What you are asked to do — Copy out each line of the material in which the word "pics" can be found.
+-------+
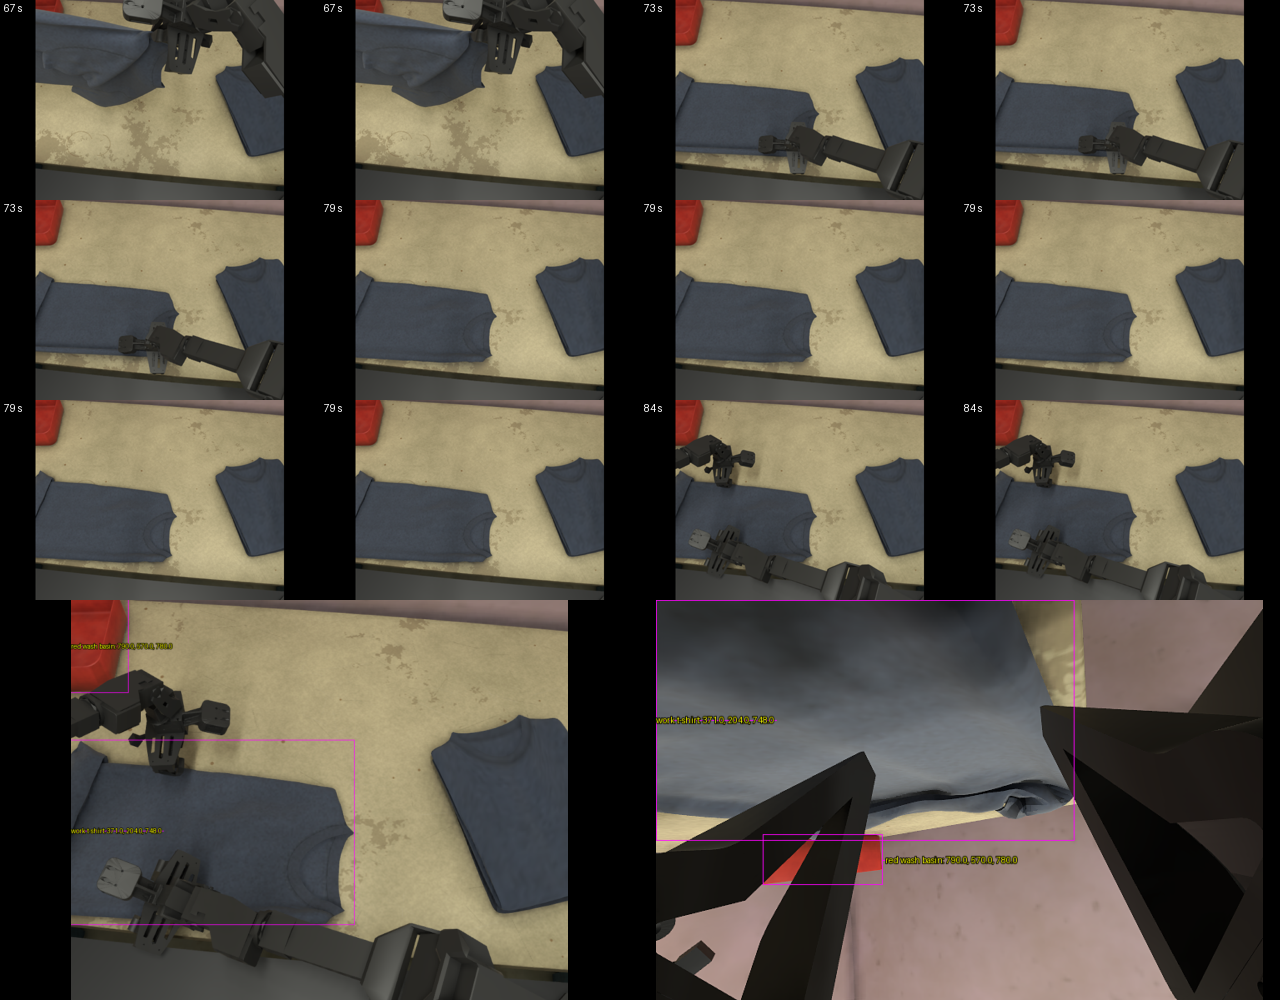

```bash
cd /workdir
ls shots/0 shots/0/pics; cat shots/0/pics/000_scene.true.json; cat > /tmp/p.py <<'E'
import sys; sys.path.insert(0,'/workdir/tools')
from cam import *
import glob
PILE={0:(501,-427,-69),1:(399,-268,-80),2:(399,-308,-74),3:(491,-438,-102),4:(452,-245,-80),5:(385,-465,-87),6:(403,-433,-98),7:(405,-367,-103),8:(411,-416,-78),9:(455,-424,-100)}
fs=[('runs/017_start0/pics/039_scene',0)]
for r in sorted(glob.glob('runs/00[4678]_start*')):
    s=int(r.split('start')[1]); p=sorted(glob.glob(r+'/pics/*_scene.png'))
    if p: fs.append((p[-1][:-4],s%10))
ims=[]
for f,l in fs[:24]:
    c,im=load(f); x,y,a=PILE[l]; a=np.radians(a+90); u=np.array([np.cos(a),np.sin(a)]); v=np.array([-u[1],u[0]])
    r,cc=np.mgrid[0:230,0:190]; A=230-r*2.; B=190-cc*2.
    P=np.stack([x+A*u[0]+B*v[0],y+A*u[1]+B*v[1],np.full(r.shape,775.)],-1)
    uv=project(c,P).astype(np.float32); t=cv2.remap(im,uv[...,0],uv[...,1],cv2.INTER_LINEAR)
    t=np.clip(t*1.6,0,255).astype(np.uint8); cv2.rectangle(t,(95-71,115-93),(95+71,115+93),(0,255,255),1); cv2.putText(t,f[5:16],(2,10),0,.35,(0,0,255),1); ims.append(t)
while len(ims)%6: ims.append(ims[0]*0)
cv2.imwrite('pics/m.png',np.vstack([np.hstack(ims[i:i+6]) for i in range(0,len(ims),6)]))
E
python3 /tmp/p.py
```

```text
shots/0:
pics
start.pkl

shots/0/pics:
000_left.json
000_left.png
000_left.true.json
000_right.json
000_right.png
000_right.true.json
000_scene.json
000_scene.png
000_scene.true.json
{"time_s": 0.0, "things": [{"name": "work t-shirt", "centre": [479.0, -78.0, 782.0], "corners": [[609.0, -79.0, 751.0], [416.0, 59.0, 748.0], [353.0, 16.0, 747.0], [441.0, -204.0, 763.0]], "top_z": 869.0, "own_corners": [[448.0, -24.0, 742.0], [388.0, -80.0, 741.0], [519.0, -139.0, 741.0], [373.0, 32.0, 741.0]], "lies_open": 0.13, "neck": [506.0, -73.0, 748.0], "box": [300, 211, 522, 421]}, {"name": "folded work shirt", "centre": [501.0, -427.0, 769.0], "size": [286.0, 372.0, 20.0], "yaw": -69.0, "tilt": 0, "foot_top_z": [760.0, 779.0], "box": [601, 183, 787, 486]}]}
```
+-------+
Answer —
ls shots/0 shots/0/pics; cat shots/0/pics/000_scene.true.json; cat > /tmp/p.py <<'E'
fs=[('runs/017_start0/pics/039_scene',0)]
    s=int(r.split('start')[1]); p=sorted(glob.glob(r+'/pics/*_scene.png'))
cv2.imwrite('pics/m.png',np.vstack([np.hstack(ims[i:i+6]) for i in range(0,len(ims),6)]))
pics
shots/0/pics:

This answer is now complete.